Topman continued its love affair with the seventies, but opted to reference the exaggerated opulence of the era through crushed velvets, rich brocade and signature flared trousers. The clothing incorporated belted waists and distressed details with plays on texture bleached denim, moth-eaten wools and topped off with oversized sloping beanies.
Thomas Pink upped the fun factor by pairing block colours in orange, burgundy, pink and hunter green with checked shirts, corduroy trousers and drain pipe jeans. Slouchy beanies, bow ties and clunky shoes finished off the dressed-down look which didn't take itself too seriously. Perfect separates to inject a tongue-in-cheek element to an ensemble.
For AW16, Belstaff sought to capture the adventurer's spirit, creating clothing to anticipate the demands of harsh terrains and weather conditions, whilst retaining the signature features and wearability of the brand. Shearling, wool and fur were contrasted against innovative nylons and leather in modern designs to give the pieces practicality in harsh terrains. Belstaff also launched their first accessories collection for AW16, including utilitarian backpacks and duffels.
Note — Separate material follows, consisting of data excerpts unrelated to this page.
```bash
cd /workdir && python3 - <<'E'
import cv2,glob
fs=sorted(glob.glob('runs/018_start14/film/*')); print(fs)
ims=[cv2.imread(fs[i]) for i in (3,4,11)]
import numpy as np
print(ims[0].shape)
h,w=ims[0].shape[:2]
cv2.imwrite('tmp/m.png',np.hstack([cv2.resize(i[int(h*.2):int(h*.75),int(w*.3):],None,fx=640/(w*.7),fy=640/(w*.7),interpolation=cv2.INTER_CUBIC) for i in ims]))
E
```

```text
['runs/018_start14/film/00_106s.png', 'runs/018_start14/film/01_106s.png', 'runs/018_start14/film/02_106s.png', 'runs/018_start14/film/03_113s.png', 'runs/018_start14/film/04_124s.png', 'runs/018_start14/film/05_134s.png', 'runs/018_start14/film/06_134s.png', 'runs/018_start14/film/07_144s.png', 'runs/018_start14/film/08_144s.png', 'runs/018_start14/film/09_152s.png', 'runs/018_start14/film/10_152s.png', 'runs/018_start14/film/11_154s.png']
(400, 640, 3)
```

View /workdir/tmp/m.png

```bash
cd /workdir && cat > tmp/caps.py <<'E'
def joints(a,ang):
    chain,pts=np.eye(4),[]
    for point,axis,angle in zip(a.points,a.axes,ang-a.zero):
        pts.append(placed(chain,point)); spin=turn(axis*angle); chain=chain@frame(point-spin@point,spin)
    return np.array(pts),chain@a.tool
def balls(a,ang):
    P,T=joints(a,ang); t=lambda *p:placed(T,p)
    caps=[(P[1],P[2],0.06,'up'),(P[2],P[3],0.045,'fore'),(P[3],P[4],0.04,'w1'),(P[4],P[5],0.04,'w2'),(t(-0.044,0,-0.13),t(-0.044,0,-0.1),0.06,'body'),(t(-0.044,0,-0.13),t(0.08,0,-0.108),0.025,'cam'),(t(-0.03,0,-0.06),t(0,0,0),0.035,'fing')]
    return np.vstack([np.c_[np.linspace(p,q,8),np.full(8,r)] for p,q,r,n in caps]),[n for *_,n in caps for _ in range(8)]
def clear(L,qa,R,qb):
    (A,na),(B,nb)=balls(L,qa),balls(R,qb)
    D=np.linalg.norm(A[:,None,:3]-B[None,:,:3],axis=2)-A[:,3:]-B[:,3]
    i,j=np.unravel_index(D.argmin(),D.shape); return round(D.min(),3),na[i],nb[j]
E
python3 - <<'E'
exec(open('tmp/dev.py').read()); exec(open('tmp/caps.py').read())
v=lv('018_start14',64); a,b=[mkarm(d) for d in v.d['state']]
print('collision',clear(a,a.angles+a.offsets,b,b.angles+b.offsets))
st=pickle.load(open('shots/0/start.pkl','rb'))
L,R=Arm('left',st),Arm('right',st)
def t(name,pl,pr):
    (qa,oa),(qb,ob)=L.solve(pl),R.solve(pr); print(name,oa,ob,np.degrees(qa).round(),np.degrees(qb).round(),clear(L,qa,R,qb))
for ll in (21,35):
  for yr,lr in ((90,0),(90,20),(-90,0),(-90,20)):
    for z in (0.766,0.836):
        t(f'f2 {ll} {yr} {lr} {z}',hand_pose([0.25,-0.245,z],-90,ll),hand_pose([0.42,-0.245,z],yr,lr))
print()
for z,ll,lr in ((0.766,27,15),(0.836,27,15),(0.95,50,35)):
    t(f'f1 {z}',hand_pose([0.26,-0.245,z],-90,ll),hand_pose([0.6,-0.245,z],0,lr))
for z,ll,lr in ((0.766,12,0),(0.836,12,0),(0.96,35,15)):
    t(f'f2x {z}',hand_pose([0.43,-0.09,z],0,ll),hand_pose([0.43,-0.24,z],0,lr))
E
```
Raeburn's dedication to the spirit of exploration continued for AW16, but conditions were far from extreme this time round. This collection seemed much more suitable for everyday adventures rather than physically demanding ones. Following in the footsteps of the rabbit and shark, the snow leopard was the latest animal to get Raeburn reimagining, turning up on jumpers and shirts to add a lighthearted feel. Shades of deep red, grey and olive came through in outerwear and accessories, including trailing chunky scarves, long knitted cardigans and signature backpacks.
For those wanting a more serious take on sportswear, Astrid Andersen's collection ticked all the boxes. Moving away from the Japanese military inspiration of previous collections, Andersen moved straight into a more restrained arena creating pieces that work in and out of the boxing arena. The signature lace was much more subtle this time around and instead the focus was on the tactile quality and finish of the fabrics.
Hardy Amies chose to explore a skinny silhouette, but kept the overall feel very pared back and simple. Even the cargo pocket detail on the trouser leg was subtle enough not to disturb the line of the trouser. It felt as if Darren Barrowcliff, Head of Design, deliberately set out to create pieces which would fit seamlessly into a man's existing wardrobe by sticking to a neutral palette and uncomplicated lines.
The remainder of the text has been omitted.